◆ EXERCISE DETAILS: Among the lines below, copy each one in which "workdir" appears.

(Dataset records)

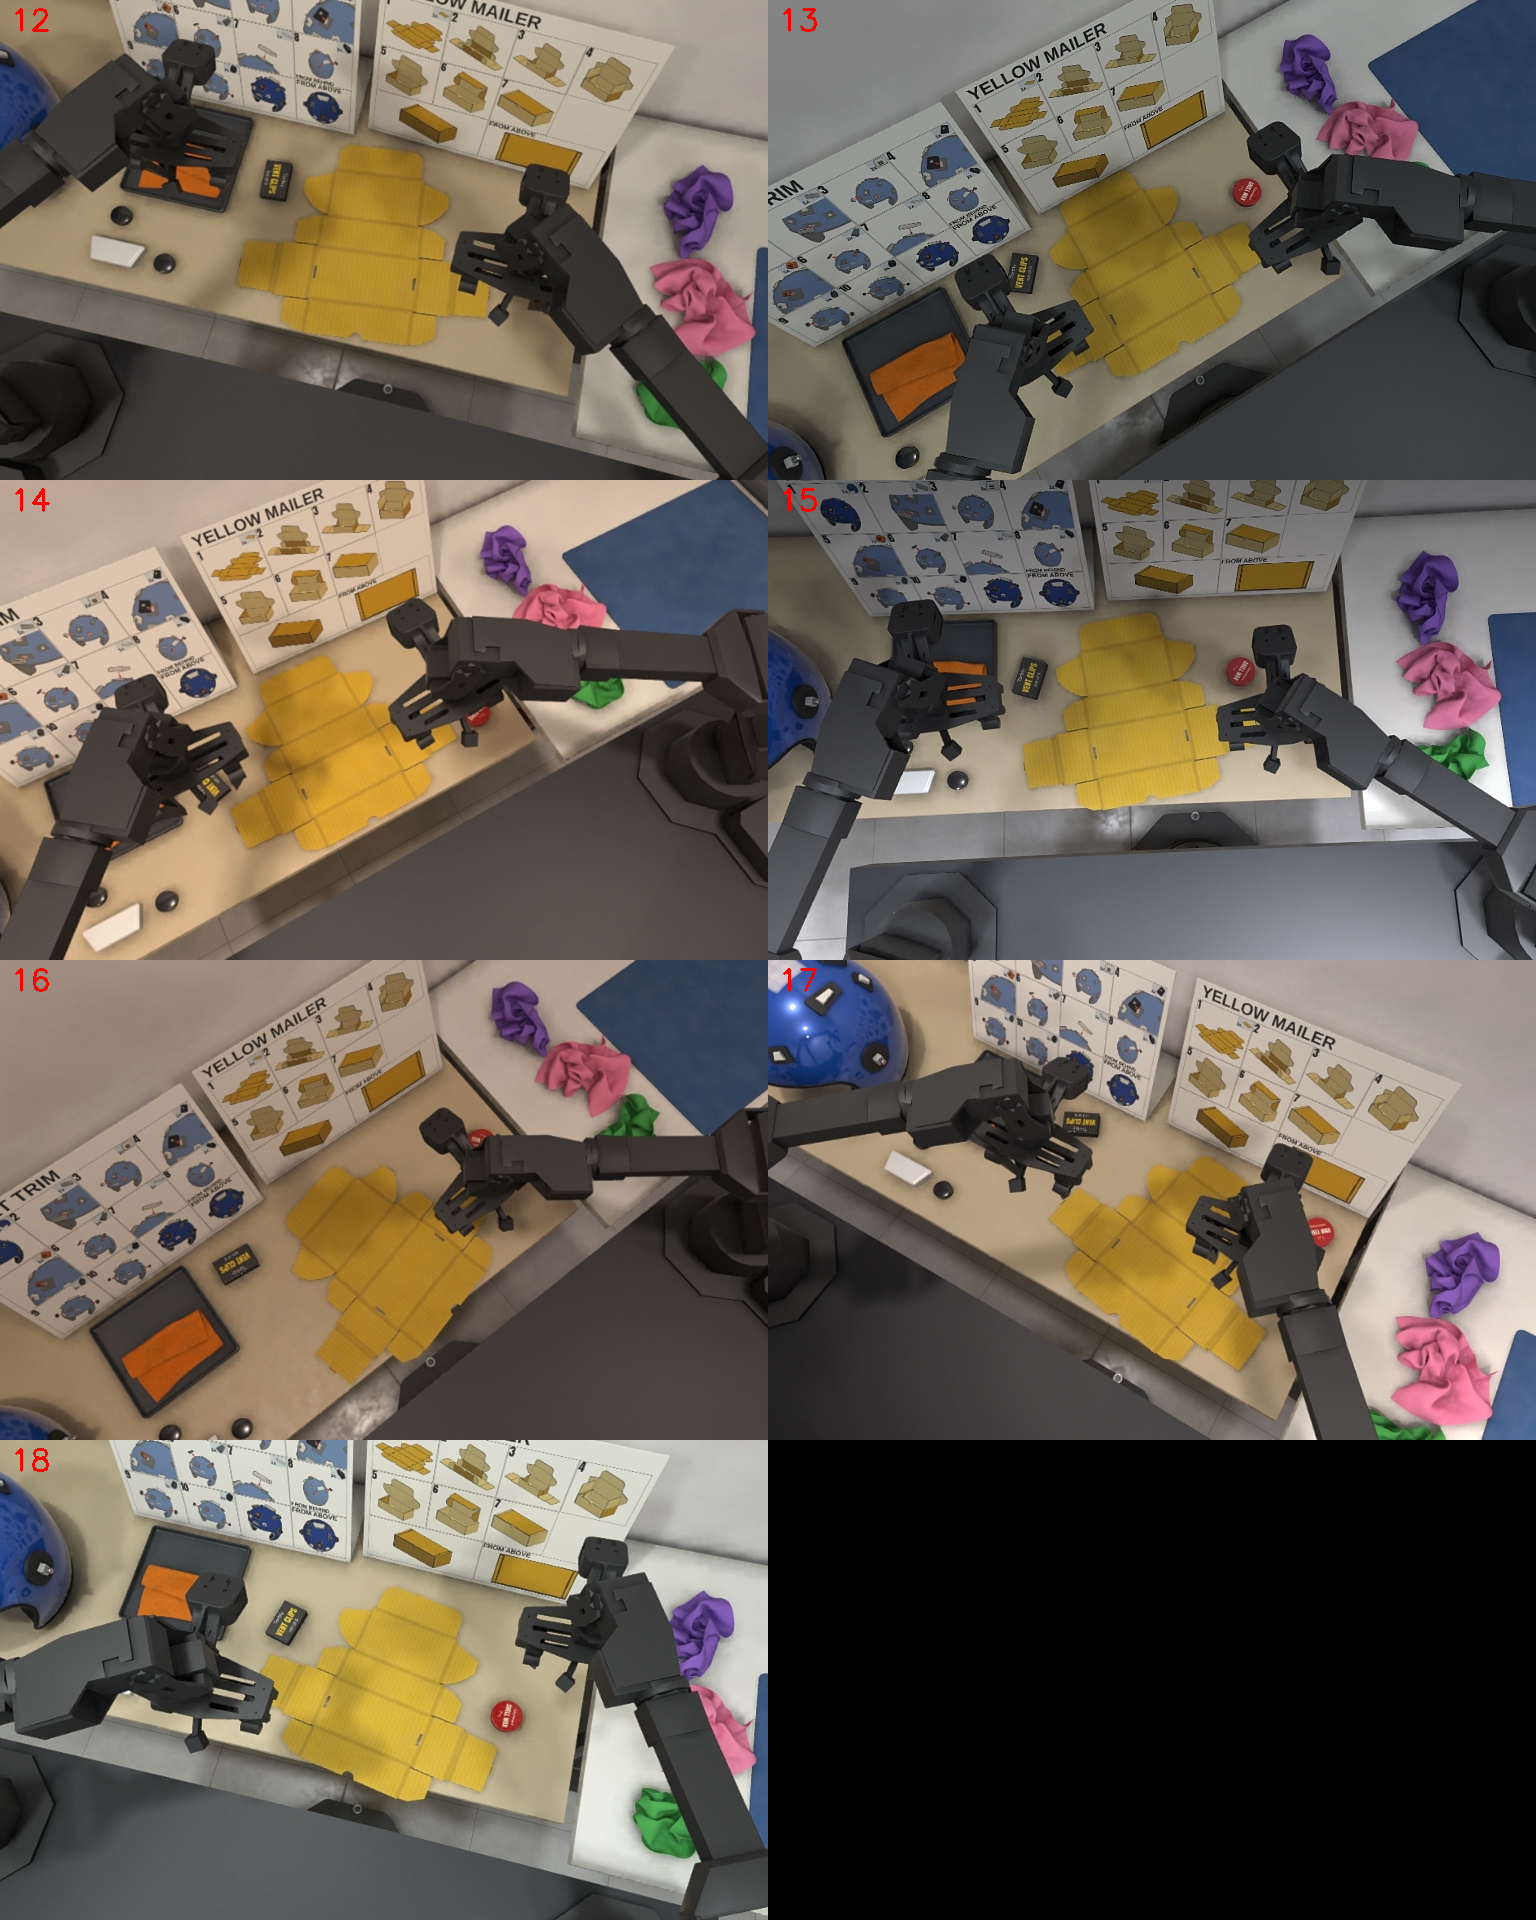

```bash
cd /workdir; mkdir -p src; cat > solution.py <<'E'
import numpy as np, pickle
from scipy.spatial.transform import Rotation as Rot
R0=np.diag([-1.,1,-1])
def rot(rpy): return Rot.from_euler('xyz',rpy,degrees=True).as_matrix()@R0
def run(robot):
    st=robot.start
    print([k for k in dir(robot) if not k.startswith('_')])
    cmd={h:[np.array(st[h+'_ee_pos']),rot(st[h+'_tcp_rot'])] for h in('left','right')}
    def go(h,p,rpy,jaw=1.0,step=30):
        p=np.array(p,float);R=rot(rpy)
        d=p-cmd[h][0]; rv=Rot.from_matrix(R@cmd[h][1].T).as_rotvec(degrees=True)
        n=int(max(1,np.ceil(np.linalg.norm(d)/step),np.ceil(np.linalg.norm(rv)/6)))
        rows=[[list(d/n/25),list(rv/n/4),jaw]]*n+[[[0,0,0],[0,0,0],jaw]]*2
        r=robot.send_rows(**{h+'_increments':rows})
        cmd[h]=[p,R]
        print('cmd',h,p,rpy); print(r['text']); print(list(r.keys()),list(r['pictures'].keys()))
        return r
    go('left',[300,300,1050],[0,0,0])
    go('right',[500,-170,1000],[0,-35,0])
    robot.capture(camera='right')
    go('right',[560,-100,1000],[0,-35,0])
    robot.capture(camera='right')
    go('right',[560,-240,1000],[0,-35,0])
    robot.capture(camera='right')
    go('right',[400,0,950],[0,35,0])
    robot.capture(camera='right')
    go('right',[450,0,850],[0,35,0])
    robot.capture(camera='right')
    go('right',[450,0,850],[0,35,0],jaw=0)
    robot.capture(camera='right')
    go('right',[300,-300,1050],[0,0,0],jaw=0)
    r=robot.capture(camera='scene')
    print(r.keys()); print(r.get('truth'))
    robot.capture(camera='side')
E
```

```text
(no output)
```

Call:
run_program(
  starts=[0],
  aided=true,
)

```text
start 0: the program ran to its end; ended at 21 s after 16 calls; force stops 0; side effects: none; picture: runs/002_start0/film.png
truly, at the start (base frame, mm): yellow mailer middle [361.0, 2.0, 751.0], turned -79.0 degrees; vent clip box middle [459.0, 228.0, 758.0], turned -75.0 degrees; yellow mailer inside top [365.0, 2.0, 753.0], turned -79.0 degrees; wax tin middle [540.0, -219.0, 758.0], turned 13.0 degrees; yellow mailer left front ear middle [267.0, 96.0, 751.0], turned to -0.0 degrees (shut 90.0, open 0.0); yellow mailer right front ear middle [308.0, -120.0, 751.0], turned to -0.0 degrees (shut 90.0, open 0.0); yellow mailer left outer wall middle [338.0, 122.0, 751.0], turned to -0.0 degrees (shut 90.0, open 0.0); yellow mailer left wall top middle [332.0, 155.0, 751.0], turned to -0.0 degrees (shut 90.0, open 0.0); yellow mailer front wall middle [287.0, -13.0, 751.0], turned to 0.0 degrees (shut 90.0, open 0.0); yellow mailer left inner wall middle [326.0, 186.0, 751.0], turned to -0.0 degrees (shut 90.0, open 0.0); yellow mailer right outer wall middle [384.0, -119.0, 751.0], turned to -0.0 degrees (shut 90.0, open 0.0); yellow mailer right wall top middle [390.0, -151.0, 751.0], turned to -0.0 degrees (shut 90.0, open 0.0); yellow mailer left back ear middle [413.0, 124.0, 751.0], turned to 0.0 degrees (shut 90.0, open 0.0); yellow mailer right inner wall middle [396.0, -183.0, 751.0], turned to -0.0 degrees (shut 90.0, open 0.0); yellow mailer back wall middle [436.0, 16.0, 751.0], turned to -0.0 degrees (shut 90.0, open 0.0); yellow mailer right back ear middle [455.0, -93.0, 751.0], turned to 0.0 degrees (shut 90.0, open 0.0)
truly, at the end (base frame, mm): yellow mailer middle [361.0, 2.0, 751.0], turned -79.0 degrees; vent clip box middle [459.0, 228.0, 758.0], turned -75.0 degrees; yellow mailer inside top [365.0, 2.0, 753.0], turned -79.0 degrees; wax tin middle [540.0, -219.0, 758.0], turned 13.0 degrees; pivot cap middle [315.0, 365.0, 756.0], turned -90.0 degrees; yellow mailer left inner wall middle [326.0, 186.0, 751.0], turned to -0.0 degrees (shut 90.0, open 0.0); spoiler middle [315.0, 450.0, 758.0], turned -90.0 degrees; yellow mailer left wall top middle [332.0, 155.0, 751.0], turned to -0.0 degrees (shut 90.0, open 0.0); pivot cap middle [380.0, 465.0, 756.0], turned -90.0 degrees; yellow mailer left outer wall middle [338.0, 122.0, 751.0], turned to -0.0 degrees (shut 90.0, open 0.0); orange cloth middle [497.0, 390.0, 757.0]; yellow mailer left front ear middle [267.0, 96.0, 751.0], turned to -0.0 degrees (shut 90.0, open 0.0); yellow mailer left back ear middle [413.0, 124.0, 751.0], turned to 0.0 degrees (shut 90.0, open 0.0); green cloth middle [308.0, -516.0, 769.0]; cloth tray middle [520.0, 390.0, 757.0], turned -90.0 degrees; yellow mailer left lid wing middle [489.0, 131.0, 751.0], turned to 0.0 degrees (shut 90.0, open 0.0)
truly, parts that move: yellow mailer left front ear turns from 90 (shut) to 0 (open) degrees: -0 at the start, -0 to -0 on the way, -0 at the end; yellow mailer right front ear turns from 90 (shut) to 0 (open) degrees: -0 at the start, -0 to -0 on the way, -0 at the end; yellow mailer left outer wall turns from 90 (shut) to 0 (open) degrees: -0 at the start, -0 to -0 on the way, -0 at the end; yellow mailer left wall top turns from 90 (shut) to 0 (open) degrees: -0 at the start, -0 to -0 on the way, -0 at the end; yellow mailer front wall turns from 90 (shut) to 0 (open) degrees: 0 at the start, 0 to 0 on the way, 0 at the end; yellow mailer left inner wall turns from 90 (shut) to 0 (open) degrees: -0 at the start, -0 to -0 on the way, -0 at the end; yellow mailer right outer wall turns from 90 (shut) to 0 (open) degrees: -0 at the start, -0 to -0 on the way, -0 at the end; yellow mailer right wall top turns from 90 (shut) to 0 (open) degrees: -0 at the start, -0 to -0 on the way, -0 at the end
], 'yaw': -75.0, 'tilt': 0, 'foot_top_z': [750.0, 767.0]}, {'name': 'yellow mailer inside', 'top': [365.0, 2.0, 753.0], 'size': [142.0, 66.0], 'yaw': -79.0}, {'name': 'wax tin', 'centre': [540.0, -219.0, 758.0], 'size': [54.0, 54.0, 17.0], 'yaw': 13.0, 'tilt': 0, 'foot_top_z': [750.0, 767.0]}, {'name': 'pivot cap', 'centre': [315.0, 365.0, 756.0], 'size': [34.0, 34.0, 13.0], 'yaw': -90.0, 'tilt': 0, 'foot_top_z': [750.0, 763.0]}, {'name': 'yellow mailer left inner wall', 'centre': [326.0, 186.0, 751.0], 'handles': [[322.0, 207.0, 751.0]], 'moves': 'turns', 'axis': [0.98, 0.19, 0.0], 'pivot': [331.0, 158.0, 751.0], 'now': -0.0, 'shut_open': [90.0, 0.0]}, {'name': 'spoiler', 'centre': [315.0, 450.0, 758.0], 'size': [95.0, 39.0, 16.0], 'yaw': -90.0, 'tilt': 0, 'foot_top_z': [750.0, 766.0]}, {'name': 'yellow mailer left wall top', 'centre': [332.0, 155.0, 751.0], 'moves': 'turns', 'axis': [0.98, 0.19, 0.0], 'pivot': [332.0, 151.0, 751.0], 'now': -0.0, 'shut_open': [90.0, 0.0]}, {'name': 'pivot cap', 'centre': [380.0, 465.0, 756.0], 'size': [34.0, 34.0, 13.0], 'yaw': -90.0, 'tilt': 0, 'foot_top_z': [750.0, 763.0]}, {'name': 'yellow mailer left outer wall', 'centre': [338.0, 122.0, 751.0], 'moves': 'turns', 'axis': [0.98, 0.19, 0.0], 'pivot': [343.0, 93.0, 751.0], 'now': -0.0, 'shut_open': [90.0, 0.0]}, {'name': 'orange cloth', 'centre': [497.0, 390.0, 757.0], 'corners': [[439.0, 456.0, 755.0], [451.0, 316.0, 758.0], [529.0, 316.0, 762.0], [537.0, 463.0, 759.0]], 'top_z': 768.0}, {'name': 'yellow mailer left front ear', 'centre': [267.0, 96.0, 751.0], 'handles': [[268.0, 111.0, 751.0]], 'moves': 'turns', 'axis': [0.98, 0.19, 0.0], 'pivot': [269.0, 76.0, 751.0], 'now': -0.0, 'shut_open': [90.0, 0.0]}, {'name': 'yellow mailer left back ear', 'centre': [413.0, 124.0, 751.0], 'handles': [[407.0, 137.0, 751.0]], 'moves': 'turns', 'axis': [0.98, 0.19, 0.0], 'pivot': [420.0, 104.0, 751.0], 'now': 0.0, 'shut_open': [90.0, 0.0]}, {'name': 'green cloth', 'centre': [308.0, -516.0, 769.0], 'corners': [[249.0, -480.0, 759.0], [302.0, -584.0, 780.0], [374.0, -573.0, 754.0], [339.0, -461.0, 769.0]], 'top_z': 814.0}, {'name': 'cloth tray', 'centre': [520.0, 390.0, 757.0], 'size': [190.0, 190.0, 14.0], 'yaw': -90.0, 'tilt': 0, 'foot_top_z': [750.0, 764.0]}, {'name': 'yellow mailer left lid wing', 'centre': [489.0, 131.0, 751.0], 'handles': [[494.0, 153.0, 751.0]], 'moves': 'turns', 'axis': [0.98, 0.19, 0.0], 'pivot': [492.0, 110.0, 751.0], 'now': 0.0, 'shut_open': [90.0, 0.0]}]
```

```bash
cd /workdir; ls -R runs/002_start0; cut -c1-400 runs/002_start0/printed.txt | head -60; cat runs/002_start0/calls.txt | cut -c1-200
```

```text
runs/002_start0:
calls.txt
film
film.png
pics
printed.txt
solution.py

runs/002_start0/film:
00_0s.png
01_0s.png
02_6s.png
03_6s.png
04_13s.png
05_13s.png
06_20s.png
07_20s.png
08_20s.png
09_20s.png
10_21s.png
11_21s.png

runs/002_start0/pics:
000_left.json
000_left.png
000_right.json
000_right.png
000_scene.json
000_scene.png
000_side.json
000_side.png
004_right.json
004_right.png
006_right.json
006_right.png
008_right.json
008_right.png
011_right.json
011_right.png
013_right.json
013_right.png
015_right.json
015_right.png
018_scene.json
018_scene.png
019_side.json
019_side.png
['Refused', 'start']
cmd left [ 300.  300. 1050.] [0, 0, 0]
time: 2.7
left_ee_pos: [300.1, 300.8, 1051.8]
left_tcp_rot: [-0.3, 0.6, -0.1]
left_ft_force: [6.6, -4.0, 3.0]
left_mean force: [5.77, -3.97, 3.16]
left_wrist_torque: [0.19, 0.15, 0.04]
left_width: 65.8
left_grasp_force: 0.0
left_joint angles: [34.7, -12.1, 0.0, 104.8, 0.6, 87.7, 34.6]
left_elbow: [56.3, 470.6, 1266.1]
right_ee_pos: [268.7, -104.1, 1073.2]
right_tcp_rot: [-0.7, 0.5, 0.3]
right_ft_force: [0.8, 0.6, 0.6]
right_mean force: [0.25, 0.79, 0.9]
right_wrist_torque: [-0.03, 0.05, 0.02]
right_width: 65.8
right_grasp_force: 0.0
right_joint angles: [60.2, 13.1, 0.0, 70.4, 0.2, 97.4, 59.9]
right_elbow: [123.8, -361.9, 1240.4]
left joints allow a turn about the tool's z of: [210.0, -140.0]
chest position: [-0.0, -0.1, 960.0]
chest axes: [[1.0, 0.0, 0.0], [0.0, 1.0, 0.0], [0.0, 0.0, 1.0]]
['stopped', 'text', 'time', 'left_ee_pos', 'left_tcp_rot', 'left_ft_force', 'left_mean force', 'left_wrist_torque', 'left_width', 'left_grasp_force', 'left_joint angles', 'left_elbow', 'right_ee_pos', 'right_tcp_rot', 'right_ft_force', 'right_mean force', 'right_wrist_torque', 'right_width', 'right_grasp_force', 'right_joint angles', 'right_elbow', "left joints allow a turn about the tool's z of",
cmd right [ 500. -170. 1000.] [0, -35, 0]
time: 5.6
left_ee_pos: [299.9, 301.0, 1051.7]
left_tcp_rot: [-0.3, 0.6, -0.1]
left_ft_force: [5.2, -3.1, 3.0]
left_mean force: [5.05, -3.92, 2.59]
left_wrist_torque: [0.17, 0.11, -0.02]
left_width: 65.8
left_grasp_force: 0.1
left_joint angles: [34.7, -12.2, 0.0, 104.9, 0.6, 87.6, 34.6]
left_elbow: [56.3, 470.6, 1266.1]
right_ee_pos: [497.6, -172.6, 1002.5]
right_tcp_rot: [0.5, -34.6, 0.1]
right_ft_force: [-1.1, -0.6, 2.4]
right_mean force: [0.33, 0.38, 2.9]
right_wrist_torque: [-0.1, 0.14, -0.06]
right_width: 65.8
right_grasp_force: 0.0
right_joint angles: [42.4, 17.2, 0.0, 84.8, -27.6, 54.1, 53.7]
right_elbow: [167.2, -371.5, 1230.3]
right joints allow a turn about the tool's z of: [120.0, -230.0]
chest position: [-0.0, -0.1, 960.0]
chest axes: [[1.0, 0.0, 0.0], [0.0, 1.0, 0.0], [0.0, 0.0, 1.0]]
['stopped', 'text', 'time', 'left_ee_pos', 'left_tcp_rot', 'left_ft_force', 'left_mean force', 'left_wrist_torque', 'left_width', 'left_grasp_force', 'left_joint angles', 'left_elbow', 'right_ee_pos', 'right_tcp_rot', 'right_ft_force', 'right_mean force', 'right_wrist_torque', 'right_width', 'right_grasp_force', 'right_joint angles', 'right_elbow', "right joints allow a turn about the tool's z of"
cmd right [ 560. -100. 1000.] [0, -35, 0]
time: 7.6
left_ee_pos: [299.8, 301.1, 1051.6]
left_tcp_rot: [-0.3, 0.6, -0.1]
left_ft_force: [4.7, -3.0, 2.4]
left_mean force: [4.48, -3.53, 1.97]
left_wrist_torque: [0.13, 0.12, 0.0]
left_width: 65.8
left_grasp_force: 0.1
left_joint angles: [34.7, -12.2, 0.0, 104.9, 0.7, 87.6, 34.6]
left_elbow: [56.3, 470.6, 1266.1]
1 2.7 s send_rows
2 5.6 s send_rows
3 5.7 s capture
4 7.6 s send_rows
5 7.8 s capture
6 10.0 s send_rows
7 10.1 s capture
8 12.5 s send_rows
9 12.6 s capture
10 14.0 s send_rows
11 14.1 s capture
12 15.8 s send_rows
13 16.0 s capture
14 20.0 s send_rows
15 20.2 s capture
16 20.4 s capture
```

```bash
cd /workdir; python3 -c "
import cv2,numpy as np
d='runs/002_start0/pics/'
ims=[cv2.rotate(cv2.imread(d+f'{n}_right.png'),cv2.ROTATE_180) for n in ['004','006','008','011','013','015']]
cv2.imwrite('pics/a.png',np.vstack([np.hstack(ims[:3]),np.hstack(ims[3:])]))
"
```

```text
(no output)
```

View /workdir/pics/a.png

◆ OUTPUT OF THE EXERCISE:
cd /workdir; mkdir -p src; cat > solution.py <<'E'
cd /workdir; ls -R runs/002_start0; cut -c1-400 runs/002_start0/printed.txt | head -60; cat runs/002_start0/calls.txt | cut -c1-200
cd /workdir; python3 -c "
View /workdir/pics/a.png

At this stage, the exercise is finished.